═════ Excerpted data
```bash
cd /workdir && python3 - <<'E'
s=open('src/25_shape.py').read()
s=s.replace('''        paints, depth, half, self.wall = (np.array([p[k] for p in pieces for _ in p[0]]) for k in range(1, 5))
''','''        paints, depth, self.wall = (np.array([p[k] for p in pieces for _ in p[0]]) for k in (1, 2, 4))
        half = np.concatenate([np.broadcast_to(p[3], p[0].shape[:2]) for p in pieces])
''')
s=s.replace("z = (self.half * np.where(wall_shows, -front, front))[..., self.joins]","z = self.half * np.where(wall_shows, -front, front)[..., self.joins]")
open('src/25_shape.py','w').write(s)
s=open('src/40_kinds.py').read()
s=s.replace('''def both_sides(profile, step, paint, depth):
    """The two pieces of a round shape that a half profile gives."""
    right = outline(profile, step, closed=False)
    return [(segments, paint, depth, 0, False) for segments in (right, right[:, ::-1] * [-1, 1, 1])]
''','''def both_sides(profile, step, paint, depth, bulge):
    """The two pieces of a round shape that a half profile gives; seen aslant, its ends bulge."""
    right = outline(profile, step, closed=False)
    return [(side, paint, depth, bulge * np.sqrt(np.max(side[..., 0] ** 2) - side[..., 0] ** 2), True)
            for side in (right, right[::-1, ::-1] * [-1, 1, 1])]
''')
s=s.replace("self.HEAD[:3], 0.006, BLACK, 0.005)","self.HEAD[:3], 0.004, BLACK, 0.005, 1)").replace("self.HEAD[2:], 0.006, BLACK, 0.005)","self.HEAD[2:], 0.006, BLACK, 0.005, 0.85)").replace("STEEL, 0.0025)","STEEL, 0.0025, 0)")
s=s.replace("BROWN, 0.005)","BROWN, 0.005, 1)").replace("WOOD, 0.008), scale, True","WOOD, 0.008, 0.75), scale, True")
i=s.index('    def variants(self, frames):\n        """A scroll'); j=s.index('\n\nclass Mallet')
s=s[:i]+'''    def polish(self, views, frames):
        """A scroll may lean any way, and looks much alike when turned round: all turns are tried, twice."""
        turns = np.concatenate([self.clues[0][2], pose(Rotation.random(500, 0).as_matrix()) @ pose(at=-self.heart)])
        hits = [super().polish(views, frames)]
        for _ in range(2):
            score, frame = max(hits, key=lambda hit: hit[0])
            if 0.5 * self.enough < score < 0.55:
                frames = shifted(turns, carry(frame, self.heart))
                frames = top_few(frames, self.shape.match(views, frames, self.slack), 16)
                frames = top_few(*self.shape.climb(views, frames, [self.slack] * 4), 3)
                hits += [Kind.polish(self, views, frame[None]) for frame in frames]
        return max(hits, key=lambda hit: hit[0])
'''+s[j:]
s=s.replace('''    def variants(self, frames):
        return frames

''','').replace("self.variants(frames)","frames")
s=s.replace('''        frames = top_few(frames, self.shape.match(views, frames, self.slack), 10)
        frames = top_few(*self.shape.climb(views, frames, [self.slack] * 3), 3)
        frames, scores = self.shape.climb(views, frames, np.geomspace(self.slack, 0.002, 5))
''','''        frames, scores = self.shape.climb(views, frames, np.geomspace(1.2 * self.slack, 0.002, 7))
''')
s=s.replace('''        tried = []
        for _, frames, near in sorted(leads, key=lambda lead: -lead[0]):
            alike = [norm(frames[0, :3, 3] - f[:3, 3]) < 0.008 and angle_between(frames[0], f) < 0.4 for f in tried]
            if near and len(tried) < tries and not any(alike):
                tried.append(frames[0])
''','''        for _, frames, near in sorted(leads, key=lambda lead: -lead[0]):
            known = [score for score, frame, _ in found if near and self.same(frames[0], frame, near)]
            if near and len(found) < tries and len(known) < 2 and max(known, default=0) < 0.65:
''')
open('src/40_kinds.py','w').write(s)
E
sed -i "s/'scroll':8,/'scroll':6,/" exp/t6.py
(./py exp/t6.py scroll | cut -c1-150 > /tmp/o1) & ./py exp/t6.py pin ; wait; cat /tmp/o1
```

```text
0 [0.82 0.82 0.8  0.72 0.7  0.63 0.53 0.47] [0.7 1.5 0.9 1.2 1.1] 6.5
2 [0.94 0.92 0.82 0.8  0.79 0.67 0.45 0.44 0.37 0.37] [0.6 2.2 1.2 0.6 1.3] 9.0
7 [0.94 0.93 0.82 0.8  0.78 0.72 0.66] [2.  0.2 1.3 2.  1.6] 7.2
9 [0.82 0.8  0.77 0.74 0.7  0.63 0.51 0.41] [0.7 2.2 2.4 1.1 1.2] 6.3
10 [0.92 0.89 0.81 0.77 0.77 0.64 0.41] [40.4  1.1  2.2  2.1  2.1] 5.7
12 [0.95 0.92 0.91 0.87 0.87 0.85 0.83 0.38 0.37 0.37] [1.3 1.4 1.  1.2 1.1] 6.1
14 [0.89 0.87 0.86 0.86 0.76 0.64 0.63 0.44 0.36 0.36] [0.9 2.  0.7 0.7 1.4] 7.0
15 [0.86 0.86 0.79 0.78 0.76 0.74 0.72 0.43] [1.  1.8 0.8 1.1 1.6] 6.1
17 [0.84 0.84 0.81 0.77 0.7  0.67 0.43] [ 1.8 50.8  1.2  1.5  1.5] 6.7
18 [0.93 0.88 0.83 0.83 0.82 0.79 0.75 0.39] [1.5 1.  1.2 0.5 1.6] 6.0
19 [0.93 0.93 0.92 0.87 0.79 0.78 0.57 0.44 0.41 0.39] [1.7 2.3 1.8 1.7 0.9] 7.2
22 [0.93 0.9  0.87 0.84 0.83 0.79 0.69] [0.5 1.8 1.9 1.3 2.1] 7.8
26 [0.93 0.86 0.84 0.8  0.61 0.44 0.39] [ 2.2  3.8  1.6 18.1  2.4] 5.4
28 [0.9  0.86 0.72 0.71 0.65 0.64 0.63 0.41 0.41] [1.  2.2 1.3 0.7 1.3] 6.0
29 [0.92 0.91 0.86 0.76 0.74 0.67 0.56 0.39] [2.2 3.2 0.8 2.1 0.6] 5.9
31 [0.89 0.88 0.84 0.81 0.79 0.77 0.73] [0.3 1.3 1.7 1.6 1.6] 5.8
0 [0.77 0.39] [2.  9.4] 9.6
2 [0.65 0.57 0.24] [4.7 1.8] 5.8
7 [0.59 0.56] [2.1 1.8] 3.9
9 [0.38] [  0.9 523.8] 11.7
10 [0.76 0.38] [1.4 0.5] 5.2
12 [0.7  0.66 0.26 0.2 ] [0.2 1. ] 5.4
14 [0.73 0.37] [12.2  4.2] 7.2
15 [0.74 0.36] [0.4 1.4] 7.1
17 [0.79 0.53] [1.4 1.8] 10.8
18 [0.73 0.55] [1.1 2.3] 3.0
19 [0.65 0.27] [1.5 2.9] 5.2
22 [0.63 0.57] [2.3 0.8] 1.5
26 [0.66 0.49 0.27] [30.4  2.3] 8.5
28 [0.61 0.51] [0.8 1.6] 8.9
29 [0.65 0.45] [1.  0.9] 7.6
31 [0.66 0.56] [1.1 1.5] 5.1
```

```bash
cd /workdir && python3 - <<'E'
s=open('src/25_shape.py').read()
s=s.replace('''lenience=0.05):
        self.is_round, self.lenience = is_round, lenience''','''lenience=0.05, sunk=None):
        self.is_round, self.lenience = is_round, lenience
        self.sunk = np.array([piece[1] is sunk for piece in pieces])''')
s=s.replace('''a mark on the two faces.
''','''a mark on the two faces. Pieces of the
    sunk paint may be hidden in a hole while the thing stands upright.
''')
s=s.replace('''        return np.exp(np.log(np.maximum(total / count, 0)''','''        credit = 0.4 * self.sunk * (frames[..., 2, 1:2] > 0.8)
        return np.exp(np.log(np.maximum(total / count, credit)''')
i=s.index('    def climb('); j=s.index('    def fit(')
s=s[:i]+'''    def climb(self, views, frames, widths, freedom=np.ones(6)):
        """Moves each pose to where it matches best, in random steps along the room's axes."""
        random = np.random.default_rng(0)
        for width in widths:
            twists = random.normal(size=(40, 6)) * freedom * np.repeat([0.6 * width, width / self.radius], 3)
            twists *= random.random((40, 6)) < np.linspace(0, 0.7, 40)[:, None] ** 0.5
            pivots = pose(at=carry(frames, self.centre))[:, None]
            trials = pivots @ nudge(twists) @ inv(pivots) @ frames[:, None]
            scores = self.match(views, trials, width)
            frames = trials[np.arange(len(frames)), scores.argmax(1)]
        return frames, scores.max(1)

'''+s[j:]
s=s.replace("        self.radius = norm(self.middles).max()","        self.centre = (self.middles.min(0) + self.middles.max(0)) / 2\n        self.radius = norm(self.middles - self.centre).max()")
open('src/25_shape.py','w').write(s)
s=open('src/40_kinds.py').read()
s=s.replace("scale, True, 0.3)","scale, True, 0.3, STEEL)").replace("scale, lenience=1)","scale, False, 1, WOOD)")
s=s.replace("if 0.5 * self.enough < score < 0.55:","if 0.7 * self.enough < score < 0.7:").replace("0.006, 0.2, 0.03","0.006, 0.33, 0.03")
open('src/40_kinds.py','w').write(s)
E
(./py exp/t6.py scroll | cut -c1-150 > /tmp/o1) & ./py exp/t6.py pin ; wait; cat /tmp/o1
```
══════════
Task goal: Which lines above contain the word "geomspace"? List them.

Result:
        frames, scores = self.shape.climb(views, frames, np.geomspace(self.slack, 0.002, 5))
''','''        frames, scores = self.shape.climb(views, frames, np.geomspace(1.2 * self.slack, 0.002, 7))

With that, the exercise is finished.